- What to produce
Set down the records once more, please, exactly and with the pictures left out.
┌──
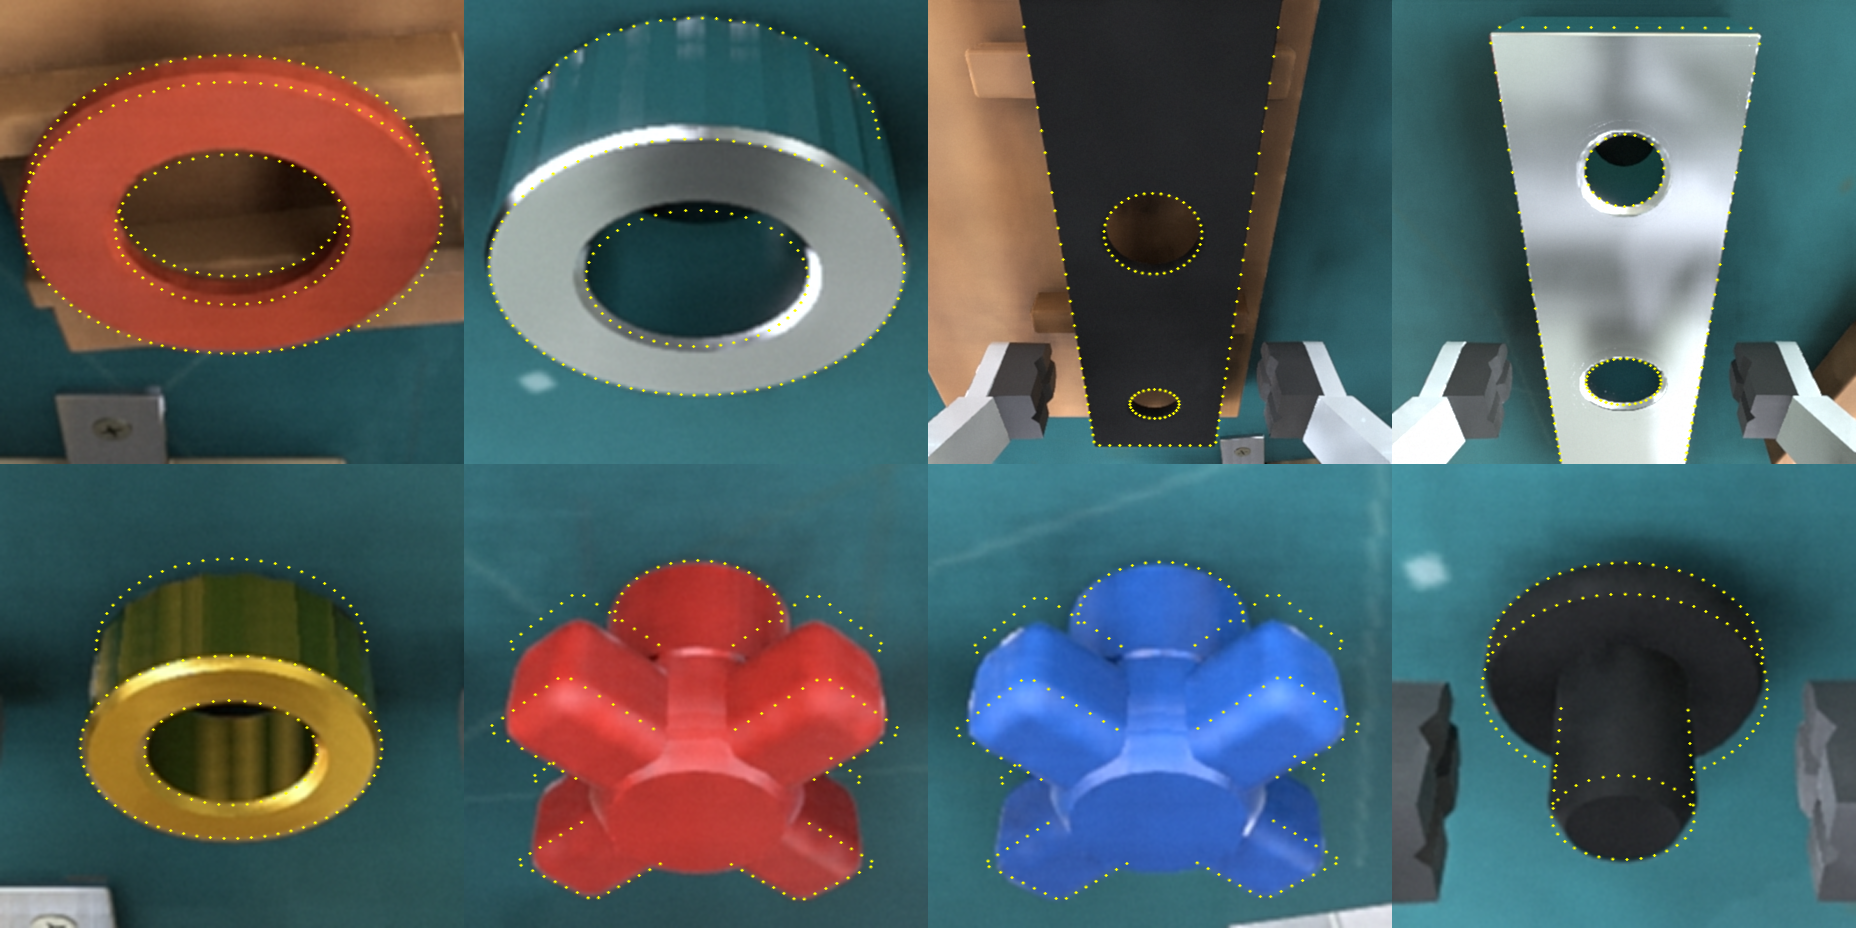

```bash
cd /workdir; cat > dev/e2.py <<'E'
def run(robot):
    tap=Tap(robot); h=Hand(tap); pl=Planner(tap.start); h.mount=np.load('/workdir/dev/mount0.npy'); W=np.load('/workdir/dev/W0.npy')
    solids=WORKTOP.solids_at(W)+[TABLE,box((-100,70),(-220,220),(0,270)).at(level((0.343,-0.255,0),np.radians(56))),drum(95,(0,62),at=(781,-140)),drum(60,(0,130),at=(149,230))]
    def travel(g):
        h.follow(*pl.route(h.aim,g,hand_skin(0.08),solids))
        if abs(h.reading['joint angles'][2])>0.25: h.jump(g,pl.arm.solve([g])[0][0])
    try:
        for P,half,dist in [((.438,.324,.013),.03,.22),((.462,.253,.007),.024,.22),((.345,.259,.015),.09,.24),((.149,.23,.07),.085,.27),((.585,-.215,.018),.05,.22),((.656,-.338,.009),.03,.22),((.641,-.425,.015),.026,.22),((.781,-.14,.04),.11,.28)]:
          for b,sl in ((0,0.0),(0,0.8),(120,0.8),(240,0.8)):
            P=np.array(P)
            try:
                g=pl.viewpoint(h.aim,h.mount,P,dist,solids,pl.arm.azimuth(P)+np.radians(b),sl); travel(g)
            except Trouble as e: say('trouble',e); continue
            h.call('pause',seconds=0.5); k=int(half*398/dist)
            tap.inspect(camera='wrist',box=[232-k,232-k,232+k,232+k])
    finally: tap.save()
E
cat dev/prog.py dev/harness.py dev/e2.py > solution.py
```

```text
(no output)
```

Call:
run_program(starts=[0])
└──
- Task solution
```bash
cd /workdir; cat > dev/e2.py <<'E'
def run(robot):
    tap=Tap(robot); h=Hand(tap); pl=Planner(tap.start); h.mount=np.load('/workdir/dev/mount0.npy'); W=np.load('/workdir/dev/W0.npy')
    solids=WORKTOP.solids_at(W)+[TABLE,box((-100,70),(-220,220),(0,270)).at(level((0.343,-0.255,0),np.radians(56))),drum(95,(0,62),at=(781,-140)),drum(60,(0,130),at=(149,230))]
    def travel(g):
        h.follow(*pl.route(h.aim,g,hand_skin(0.08),solids))
        if abs(h.reading['joint angles'][2])>0.25: h.jump(g,pl.arm.solve([g])[0][0])
    try:
        for P,half,dist in [((.438,.324,.013),.03,.22),((.462,.253,.007),.024,.22),((.345,.259,.015),.09,.24),((.149,.23,.07),.085,.27),((.585,-.215,.018),.05,.22),((.656,-.338,.009),.03,.22),((.641,-.425,.015),.026,.22),((.781,-.14,.04),.11,.28)]:
          for b,sl in ((0,0.0),(0,0.8),(120,0.8),(240,0.8)):
            P=np.array(P)
            try:
                g=pl.viewpoint(h.aim,h.mount,P,dist,solids,pl.arm.azimuth(P)+np.radians(b),sl); travel(g)
            except Trouble as e: say('trouble',e); continue
            h.call('pause',seconds=0.5); k=int(half*398/dist)
            tap.inspect(camera='wrist',box=[232-k,232-k,232+k,232+k])
    finally: tap.save()
E
cat dev/prog.py dev/harness.py dev/e2.py > solution.py
```

```text
(no output)
```

Call:
run_program(starts=[0])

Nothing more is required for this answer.